Good day,
As mentioned, I wanted to flatten a series of multivalue fields, and make it just like single row entries, where the type will become "String" and not "Multivalue". To be clearer, here's my base search:
| makeresults
| eval a="this,is"
| eval b="an,example"
| eval c="group1,group2"
| makemv delim="," a
| makemv delim="," b
| makemv delim="," c
| stats values(a) as a, values(b) as b by c
| eval type_a=typeof(a)
| eval type_b=typeof(b)
result of this will be:
so what I wanted to do is make the result like this:
c | a | b | type_a | type_b |
group1 | is | an | String | String |
group1 | this | example | String | String |
group2 | is | an | String | String |
group3 | this | example | String | String |
When i add this to the base search:
mvexpand a
| mvexpand b
| eval type_c=typeof(a)
| eval type_d=typeof(b)
the output will be:
As you can see, this was able to handle the requirement in making the entries as "String". However, it has created unnecessary combinations (as compared to my expected output), given that "a" and "b" are multivalue fields.
I am not sure if the way I'll state this is correct, but perhaps, what I wanted is to expand/remove the "grouping" nature, but still output/display it as a single line/row entry like in a CSV file.
An option to handle this is just output the results into a CSV or JSON file, and do the processing away from Splunk, but doing everything inside Splunk is included in my requirement.

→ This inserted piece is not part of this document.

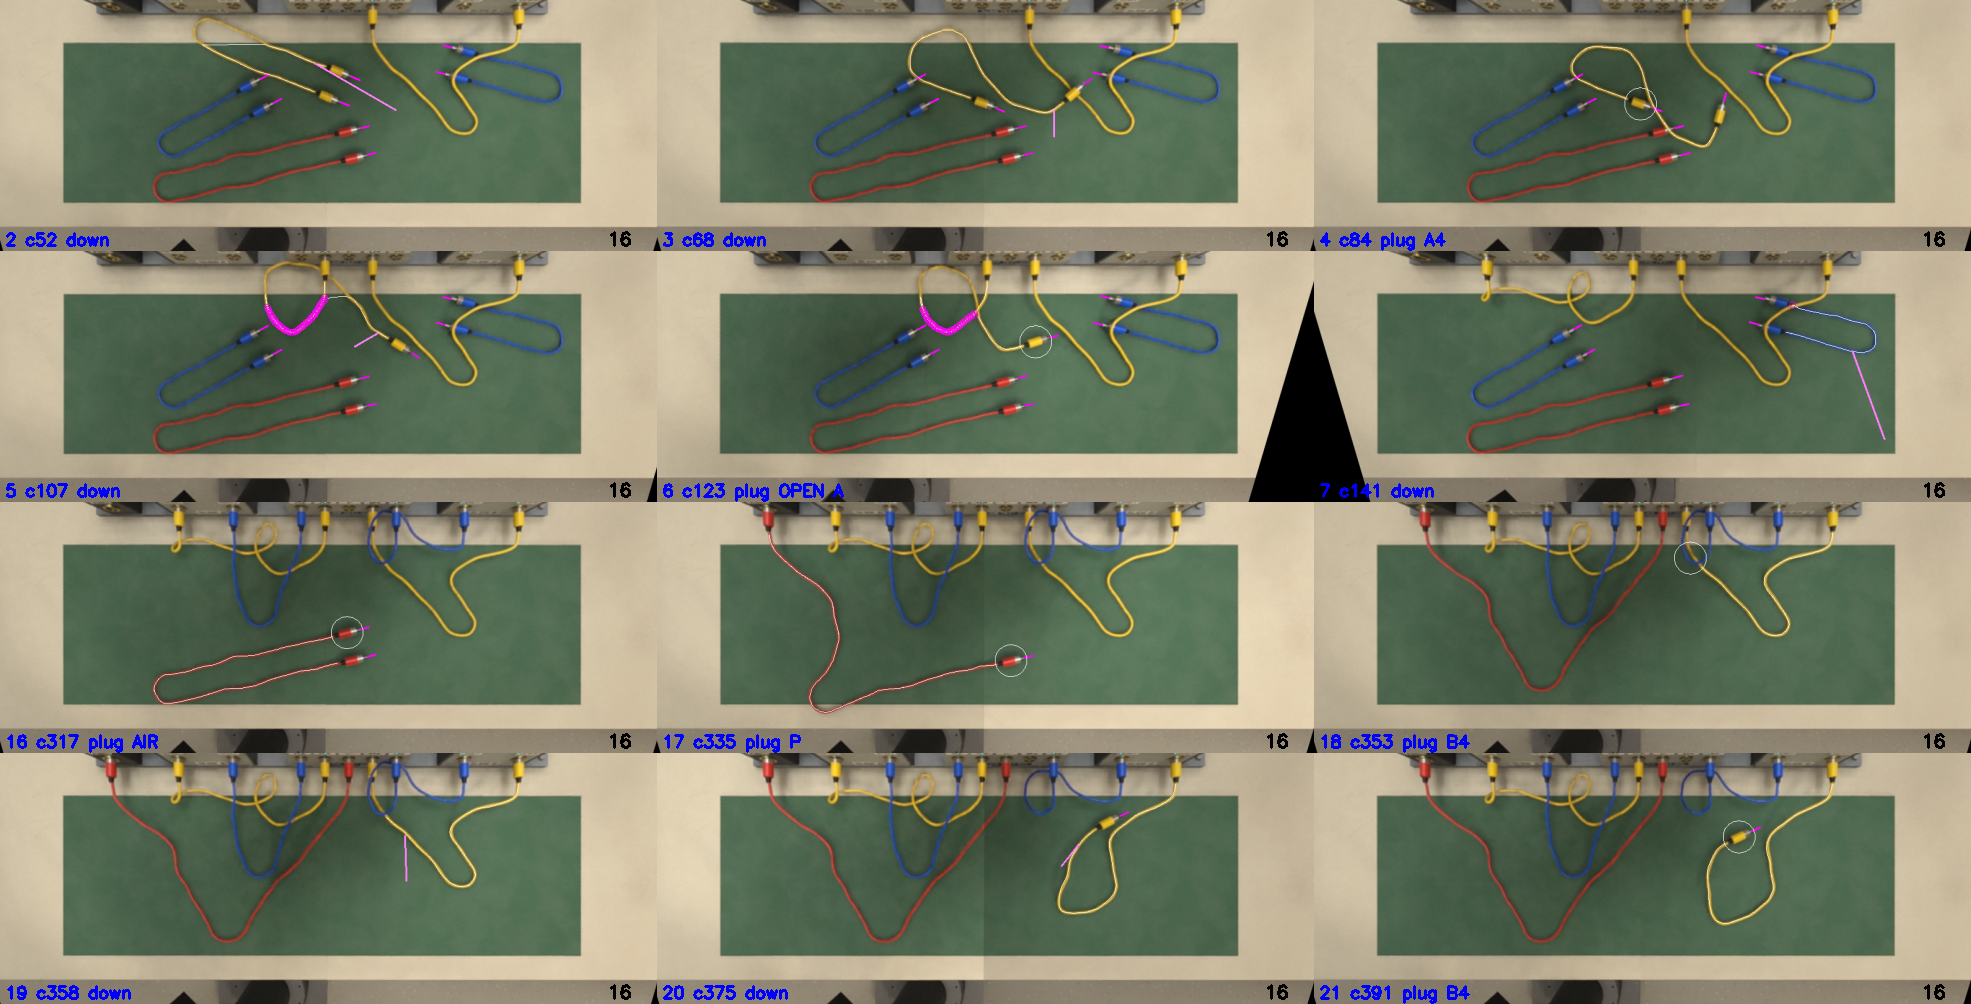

Thanks a lot in advance, and as always, any ideas are greatly appreciated
The way I'd do this is to use mvzip to temporarily glue the "is" and "an" entry together, and the "this" and the "example" entry together.
This SPL on the end of your run-anywhere example gets you the end result you're looking for:
| eval temp=mvzip(a,b,"::::")
| mvexpand temp
| eval temp = split(temp,"::::")
| eval a=mvindex(temp,0),b=mvindex(temp,1)
| fields - temp
| eval type_a=typeof(a)
| eval type_b=typeof(b)
The way I'd do this is to use mvzip to temporarily glue the "is" and "an" entry together, and the "this" and the "example" entry together.
This SPL on the end of your run-anywhere example gets you the end result you're looking for:
| eval temp=mvzip(a,b,"::::")
| mvexpand temp
| eval temp = split(temp,"::::")
| eval a=mvindex(temp,0),b=mvindex(temp,1)
| fields - temp
| eval type_a=typeof(a)
| eval type_b=typeof(b)
Thanks a lot @sideview , and yes, I actually just validated now that it's one way of doing it. Thanks a lot again!